The world is not the same as it was when I was in high school. It is strange to me to consider that some friends have departed forever, some have disappeared, some stay close--but none geographically, and some have started families.
I've never been good at communicating with those I see infrequently. My neighbors hear from me quite often, as do my geographically-close friends. However, my extended family, friends from Omaha, and others I've met along the way may hear sporadic news, but often there is nary a sound.
That world, the one that existed from 1996-2000, was assumed to be the world. However, as one friend who proceeded me to college said, when you go away you can never come back in the same way. So many close friendships around me disintegrated because people came back "different" from college. Disintegrated not in necessarily a dramatic or hurtful way, rather communication lines ceased and folks drifted apart. I was determined to not let that happen to me. But communication did fail and friends became out of sight, out of mind.
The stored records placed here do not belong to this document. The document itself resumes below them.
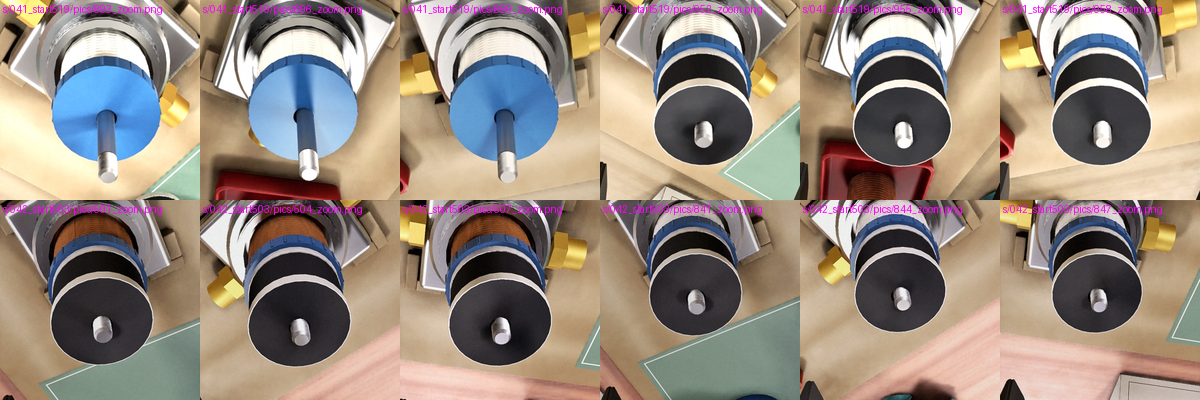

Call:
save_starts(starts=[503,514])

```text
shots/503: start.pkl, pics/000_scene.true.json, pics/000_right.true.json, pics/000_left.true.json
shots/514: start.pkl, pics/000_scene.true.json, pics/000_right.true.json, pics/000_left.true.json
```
So it was especially poignant to me to see that one person I was extremely close to, but had lost all contact with, was married and had a child. This lady helped me through a dark passage of my life--a time in which my neediness outweighed my ability to give (all the time, though, considering myself to be very humble and self-sacrificial). It was years later that I realized my drain on her, and how unfair that was, but also how it has changed me and effected me in the years since. I am a stronger person because of that friendship, no matter how selfish I was in it. In many ways, the qualities that she brought to the friendship were ones that I found magnified in my wife (whom I'm didn't know at the time of this friendship). One of the difference, of course, is that Bethany is not afraid to give me a (metaphorical) swift kick in the butt so that my selfish tendencies don't overexert themselves. But my friend served as a prescient model for whom God had for me in marriage.
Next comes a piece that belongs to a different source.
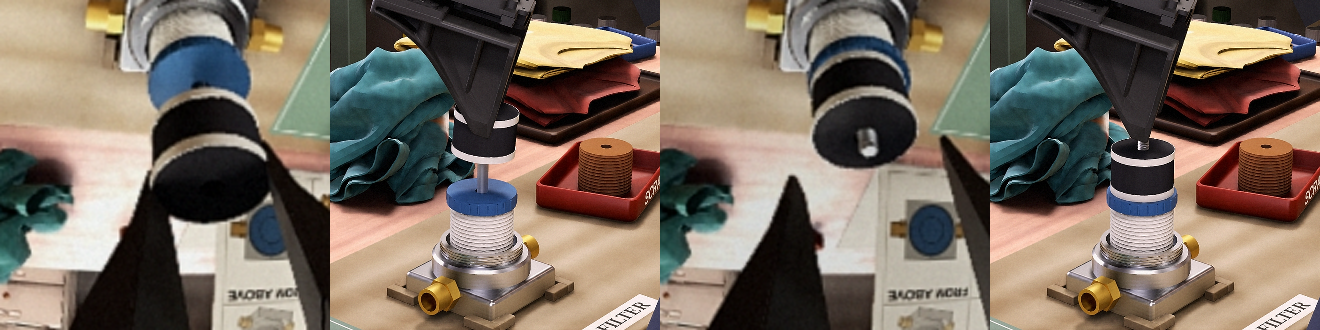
Those we consider indispensible may, in the end, be only momentary players in our lives.
The key, though, is to not let these moments become too inward focussed. In a way, it hurts that I have not been as important in old friends' lives as I thought I would be. But, the same is true I'm sure from their perspective. Life goes on. That is why it cannot be just about me, why my life has to have a broader perspective than my own horizon. That is why I need a story, which I didn't have in high school, to anchor me to reality. The story, as I've come to understand it, encompasses all the small and large things of individual lives and also the seemingly big "world-historical" movements and figures. It connects us to the past, the present, and the future, so that when I am gone awaiting resurrection, the life of the world and my friends and my family goes on. My part in this drama is small and seemingly insignificant, but rooted in the larger story of God's work in the world, it takes on meaning and significance that I could never have dreamed of when I was pouring my soul out (constantly) to my friend back in high school. That story, and all that it contains, is the only connection that will ultimately last between people.